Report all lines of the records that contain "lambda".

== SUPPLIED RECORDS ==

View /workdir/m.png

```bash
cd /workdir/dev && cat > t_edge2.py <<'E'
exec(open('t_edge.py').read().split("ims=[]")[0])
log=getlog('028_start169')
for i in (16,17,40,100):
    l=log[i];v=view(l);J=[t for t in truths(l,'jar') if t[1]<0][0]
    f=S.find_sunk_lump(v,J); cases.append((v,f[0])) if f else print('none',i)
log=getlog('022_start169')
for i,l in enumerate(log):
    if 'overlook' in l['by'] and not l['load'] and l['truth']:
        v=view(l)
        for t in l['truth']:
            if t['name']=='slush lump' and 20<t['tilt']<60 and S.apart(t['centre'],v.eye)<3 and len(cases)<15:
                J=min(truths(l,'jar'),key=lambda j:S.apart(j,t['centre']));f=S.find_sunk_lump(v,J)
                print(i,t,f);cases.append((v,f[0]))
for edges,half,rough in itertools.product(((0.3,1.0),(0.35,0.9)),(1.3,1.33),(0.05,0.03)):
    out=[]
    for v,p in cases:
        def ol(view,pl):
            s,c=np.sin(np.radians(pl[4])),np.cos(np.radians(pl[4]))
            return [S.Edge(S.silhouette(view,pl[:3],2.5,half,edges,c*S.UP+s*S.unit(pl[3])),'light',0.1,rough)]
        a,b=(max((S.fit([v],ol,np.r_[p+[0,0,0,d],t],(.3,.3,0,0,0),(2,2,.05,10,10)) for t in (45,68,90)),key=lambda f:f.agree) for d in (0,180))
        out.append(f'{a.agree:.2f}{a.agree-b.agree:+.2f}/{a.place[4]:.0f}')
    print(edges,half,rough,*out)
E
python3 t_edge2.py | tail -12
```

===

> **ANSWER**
                J=min(truths(l,'jar'),key=lambda j:S.apart(j,t['centre']));f=S.find_sunk_lump(v,J)
        a,b=(max((S.fit([v],ol,np.r_[p+[0,0,0,d],t],(.3,.3,0,0,0),(2,2,.05,10,10)) for t in (45,68,90)),key=lambda f:f.agree) for d in (0,180))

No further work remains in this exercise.